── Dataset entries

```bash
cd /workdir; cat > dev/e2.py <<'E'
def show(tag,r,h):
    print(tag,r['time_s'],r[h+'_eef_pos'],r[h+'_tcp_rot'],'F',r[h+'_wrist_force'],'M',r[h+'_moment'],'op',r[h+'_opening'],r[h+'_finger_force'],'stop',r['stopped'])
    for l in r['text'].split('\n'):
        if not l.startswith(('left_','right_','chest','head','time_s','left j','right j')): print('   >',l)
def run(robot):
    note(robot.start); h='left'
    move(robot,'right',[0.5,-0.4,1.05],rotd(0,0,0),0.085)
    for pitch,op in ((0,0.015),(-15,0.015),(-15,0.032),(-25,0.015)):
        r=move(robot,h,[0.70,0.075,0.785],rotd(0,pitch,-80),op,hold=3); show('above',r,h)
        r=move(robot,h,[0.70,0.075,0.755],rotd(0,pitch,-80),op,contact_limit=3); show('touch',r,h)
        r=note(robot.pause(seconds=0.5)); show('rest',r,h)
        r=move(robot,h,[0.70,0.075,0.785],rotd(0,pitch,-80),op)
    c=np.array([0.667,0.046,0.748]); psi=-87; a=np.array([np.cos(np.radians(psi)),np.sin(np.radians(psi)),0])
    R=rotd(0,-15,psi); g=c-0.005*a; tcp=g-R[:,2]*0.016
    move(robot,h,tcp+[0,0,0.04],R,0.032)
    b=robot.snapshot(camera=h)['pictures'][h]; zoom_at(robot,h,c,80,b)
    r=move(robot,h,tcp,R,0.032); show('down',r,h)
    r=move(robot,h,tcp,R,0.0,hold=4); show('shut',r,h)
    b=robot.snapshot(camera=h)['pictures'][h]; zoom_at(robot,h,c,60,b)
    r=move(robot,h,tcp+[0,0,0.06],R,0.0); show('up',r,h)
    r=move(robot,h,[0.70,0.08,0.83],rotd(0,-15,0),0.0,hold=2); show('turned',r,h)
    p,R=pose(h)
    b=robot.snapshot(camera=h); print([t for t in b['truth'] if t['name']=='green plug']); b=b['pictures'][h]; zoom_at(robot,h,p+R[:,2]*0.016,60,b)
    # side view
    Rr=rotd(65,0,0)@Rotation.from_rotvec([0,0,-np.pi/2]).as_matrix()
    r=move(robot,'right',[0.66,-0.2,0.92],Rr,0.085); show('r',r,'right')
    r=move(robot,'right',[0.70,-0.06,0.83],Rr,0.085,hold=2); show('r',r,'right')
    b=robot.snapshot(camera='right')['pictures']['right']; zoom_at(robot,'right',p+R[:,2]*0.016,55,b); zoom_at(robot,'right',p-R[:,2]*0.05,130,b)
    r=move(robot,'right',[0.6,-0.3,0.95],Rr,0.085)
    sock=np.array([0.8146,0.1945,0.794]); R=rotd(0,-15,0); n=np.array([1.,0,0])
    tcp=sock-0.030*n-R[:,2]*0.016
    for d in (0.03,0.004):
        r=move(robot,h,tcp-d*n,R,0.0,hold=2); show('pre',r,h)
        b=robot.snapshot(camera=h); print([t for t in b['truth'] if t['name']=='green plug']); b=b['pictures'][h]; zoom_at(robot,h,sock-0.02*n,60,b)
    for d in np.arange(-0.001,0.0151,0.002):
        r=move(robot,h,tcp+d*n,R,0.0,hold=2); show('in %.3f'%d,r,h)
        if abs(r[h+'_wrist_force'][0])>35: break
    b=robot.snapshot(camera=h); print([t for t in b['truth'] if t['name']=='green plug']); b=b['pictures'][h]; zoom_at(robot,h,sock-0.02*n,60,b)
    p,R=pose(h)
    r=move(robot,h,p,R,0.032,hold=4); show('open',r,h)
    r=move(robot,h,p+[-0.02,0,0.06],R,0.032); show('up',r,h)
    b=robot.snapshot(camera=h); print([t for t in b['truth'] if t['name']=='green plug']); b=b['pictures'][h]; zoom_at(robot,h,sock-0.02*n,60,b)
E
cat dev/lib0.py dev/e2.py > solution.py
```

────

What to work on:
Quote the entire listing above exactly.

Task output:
```bash
cd /workdir; cat > dev/e2.py <<'E'
def show(tag,r,h):
    print(tag,r['time_s'],r[h+'_eef_pos'],r[h+'_tcp_rot'],'F',r[h+'_wrist_force'],'M',r[h+'_moment'],'op',r[h+'_opening'],r[h+'_finger_force'],'stop',r['stopped'])
    for l in r['text'].split('\n'):
        if not l.startswith(('left_','right_','chest','head','time_s','left j','right j')): print('   >',l)
def run(robot):
    note(robot.start); h='left'
    move(robot,'right',[0.5,-0.4,1.05],rotd(0,0,0),0.085)
    for pitch,op in ((0,0.015),(-15,0.015),(-15,0.032),(-25,0.015)):
        r=move(robot,h,[0.70,0.075,0.785],rotd(0,pitch,-80),op,hold=3); show('above',r,h)
        r=move(robot,h,[0.70,0.075,0.755],rotd(0,pitch,-80),op,contact_limit=3); show('touch',r,h)
        r=note(robot.pause(seconds=0.5)); show('rest',r,h)
        r=move(robot,h,[0.70,0.075,0.785],rotd(0,pitch,-80),op)
    c=np.array([0.667,0.046,0.748]); psi=-87; a=np.array([np.cos(np.radians(psi)),np.sin(np.radians(psi)),0])
    R=rotd(0,-15,psi); g=c-0.005*a; tcp=g-R[:,2]*0.016
    move(robot,h,tcp+[0,0,0.04],R,0.032)
    b=robot.snapshot(camera=h)['pictures'][h]; zoom_at(robot,h,c,80,b)
    r=move(robot,h,tcp,R,0.032); show('down',r,h)
    r=move(robot,h,tcp,R,0.0,hold=4); show('shut',r,h)
    b=robot.snapshot(camera=h)['pictures'][h]; zoom_at(robot,h,c,60,b)
    r=move(robot,h,tcp+[0,0,0.06],R,0.0); show('up',r,h)
    r=move(robot,h,[0.70,0.08,0.83],rotd(0,-15,0),0.0,hold=2); show('turned',r,h)
    p,R=pose(h)
    b=robot.snapshot(camera=h); print([t for t in b['truth'] if t['name']=='green plug']); b=b['pictures'][h]; zoom_at(robot,h,p+R[:,2]*0.016,60,b)
    # side view
    Rr=rotd(65,0,0)@Rotation.from_rotvec([0,0,-np.pi/2]).as_matrix()
    r=move(robot,'right',[0.66,-0.2,0.92],Rr,0.085); show('r',r,'right')
    r=move(robot,'right',[0.70,-0.06,0.83],Rr,0.085,hold=2); show('r',r,'right')
    b=robot.snapshot(camera='right')['pictures']['right']; zoom_at(robot,'right',p+R[:,2]*0.016,55,b); zoom_at(robot,'right',p-R[:,2]*0.05,130,b)
    r=move(robot,'right',[0.6,-0.3,0.95],Rr,0.085)
    sock=np.array([0.8146,0.1945,0.794]); R=rotd(0,-15,0); n=np.array([1.,0,0])
    tcp=sock-0.030*n-R[:,2]*0.016
    for d in (0.03,0.004):
        r=move(robot,h,tcp-d*n,R,0.0,hold=2); show('pre',r,h)
        b=robot.snapshot(camera=h); print([t for t in b['truth'] if t['name']=='green plug']); b=b['pictures'][h]; zoom_at(robot,h,sock-0.02*n,60,b)
    for d in np.arange(-0.001,0.0151,0.002):
        r=move(robot,h,tcp+d*n,R,0.0,hold=2); show('in %.3f'%d,r,h)
        if abs(r[h+'_wrist_force'][0])>35: break
    b=robot.snapshot(camera=h); print([t for t in b['truth'] if t['name']=='green plug']); b=b['pictures'][h]; zoom_at(robot,h,sock-0.02*n,60,b)
    p,R=pose(h)
    r=move(robot,h,p,R,0.032,hold=4); show('open',r,h)
    r=move(robot,h,p+[-0.02,0,0.06],R,0.032); show('up',r,h)
    b=robot.snapshot(camera=h); print([t for t in b['truth'] if t['name']=='green plug']); b=b['pictures'][h]; zoom_at(robot,h,sock-0.02*n,60,b)
E
cat dev/lib0.py dev/e2.py > solution.py
```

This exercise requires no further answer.